There were three commissioners who assisted Don
Drummond: Dominic
Giroux, Susan Pigott and Carol Stephenson. According to the report they
"brought to this work long and varied experience and keen minds that
added enormously to the quality of our thinking." But whose interest
does this experience and
these qualities serve?
The displaced Ontario and Quebec Bell operators know
well the
experience and quality of the thinking and work of Carol Stephenson.
Ms. Stephenson began her career at Bell Canada in 1973. She rose to a
number of executive positions at the company, including Vice President
of Bell Canada and President
and Chief Operating Officer (Americas) of BCE Media. She left BCE in
1999. The last year of her "quality" work was implementing cuts and
attacks on the livelihood, wages and pensions of the 3,400 Bell
operators in Ontario and Quebec. She brought the experience of
attacking workers' resistance and organizations
to the Drummond Commission. Stephenson has brought from the private
sector the template for labour relations and compensation to the public
sector in Ontario through her role as commissioner. The Bell operators
have their experience with her and fought to oppose monopoly right over
the years of her reign.
The college part-time
workers have recent experience with a
government that implemented unilateral anti-worker changes to labour
relations and the delivery of services. The McGuinty government is no
stranger to these recommendations. College workers continue to fight
for the right to unionize. Full-time faculty
and support staff, seeking wages and working conditions commensurate
with the work they do, are familiar with a government that refuses to
work with them, impose offers, squashes collective bargaining and
negates their union bargaining committees for months on end over the
past three years.
The aim of this government
has been to change the
delivery of
services and alter the labour relations by denying the rights of the
workers, doing away with good faith bargaining of collective agreements
and undermining the learning conditions of the students by destroying
the working conditions of the education
workers.
Such is the present experience over the past eight
months of the
University of Toronto (U of T) teaching assistants who have been facing
obstruction by the U of T administration. This administration is
pleased to implement the Drummond report recommendations in advance by
threatening to unilaterally impose
their offer of concessions including cuts to research grants, rather
than negotiate. This has been the recent tenor labour relations in
Ontario.
When the Drummond Commission says, "Any
government wanting to change the delivery of services must work with
the people who deliver those services and with the unions that
represent those people," it does not uphold public right, neither does
it defend the right of workers to a livelihood.

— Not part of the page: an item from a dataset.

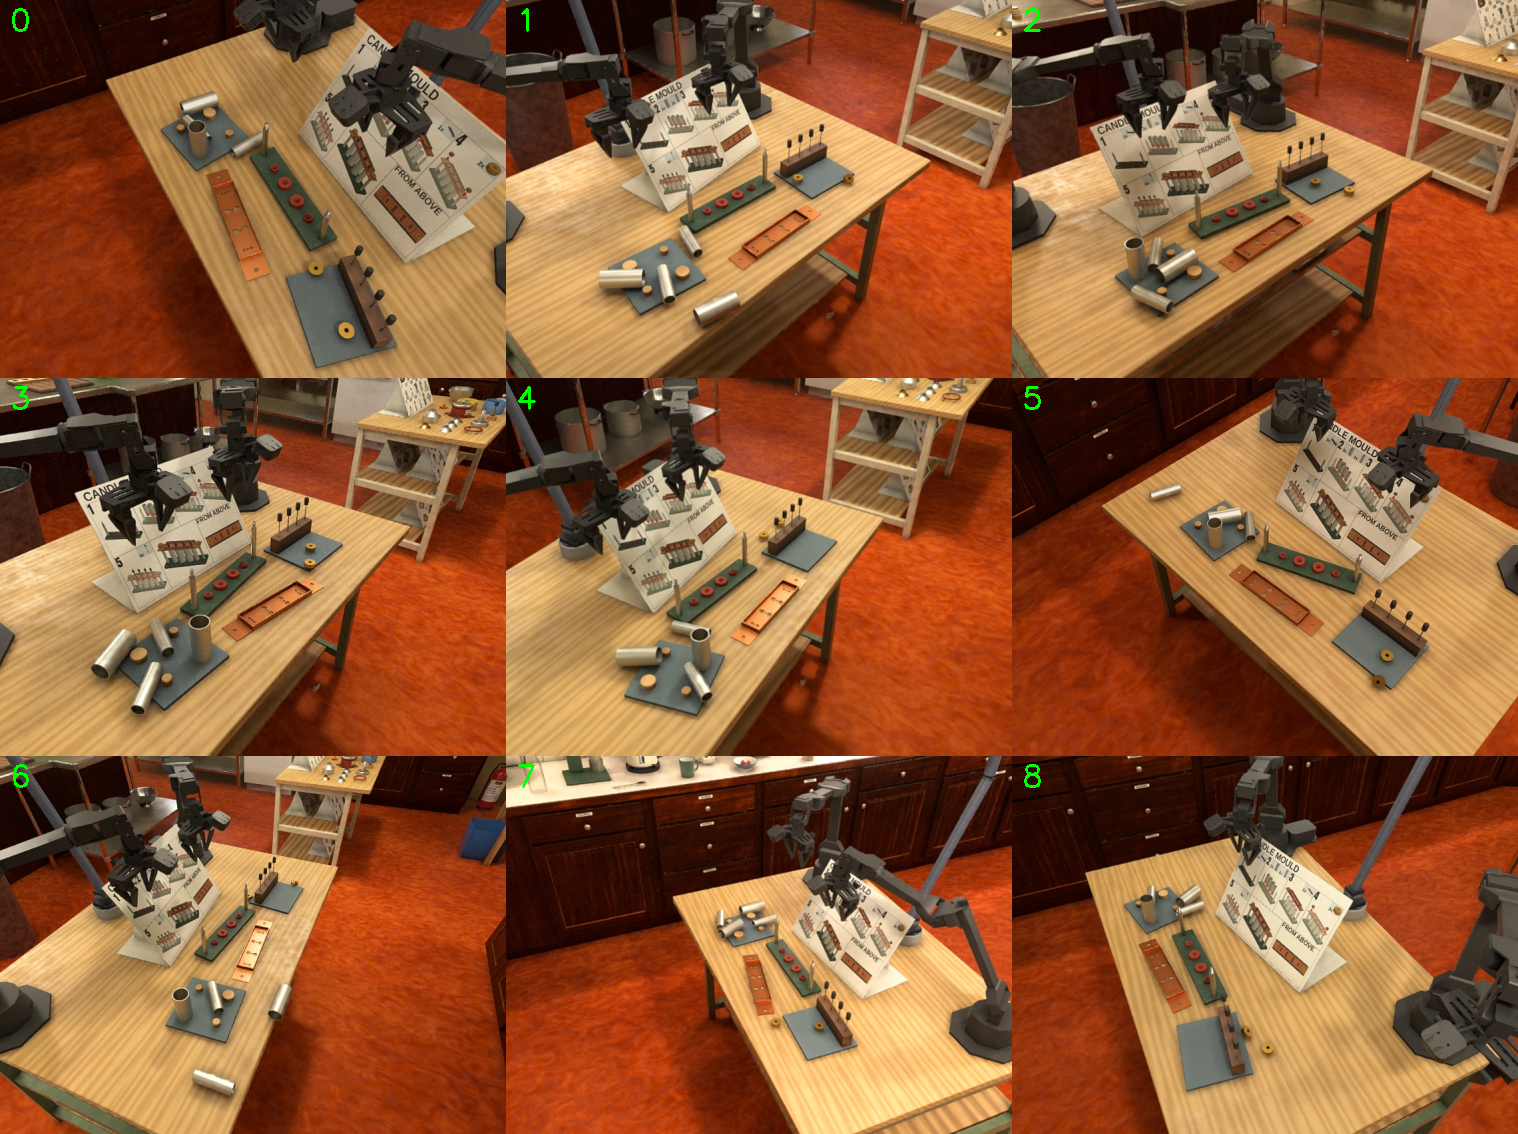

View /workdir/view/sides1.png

Public Sector Workers Add Value to the Economy
The
recommendations on labour and compensation say that labour is a cost.
Labour is not a cost. Ontario public sector workers add immense value
to the economy without which a modern standard of living would be
impossible.
Stating that labour "costs" count for half of the
spending, the
Drummond report calls for "moderation in the growth of public sector
total compensation whether through base wages; premium payments such as
overtime, shift premiums, merit pay or movement through 'grids'; or
pension costs."
"Modernization" is a code word for denial of rights. It
must be resisted.
Mr. Drummond is a representative of the financial
oligarchy. In this
section of the report, he legitimizes the McGuinty government's wage
freeze which has resulted in wage cuts for the majority of the workers
it has affected when the cost of living is included in the calculation.
He cautions the need to ensure
continued restraints on Ontario's 25,000 physicians by locking them
into compensation schemes connected to the deterioration of delivery of
health care for all and on 200,000 teachers whose contracts expire this
year and face increased class sizes and a threat of withdrawal of the
non-teaching staff.
A new direction for the economy is being worked out by
the workers'
opposition to these arrangements and that includes increasing funding
for social programs and opposing the attacks on the livelihoods of the
public service workers and the services they deliver in Ontario.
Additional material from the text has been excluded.